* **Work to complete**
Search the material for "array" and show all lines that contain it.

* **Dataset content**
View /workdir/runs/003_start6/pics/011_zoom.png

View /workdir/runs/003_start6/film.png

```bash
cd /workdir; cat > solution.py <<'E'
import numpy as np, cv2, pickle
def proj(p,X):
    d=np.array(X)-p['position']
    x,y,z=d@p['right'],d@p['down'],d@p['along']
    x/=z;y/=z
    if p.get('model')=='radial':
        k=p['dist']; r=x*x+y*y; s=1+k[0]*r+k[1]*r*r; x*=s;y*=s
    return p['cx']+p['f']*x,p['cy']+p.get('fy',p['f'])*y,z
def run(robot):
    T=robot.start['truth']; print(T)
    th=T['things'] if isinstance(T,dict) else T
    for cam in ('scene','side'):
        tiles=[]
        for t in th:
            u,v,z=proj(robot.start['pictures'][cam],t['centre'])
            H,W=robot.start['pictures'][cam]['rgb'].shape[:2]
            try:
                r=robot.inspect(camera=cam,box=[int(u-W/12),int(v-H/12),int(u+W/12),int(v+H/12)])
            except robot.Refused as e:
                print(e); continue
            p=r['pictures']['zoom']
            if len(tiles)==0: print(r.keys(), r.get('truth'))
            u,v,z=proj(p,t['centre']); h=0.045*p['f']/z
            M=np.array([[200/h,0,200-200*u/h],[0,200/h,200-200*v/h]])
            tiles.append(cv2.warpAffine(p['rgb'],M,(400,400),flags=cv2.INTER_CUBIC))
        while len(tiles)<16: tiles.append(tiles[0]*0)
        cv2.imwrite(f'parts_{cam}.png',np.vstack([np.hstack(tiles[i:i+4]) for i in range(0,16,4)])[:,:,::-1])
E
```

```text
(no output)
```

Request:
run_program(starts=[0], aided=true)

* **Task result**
    d=np.array(X)-p['position']
            M=np.array([[200/h,0,200-200*u/h],[0,200/h,200-200*v/h]])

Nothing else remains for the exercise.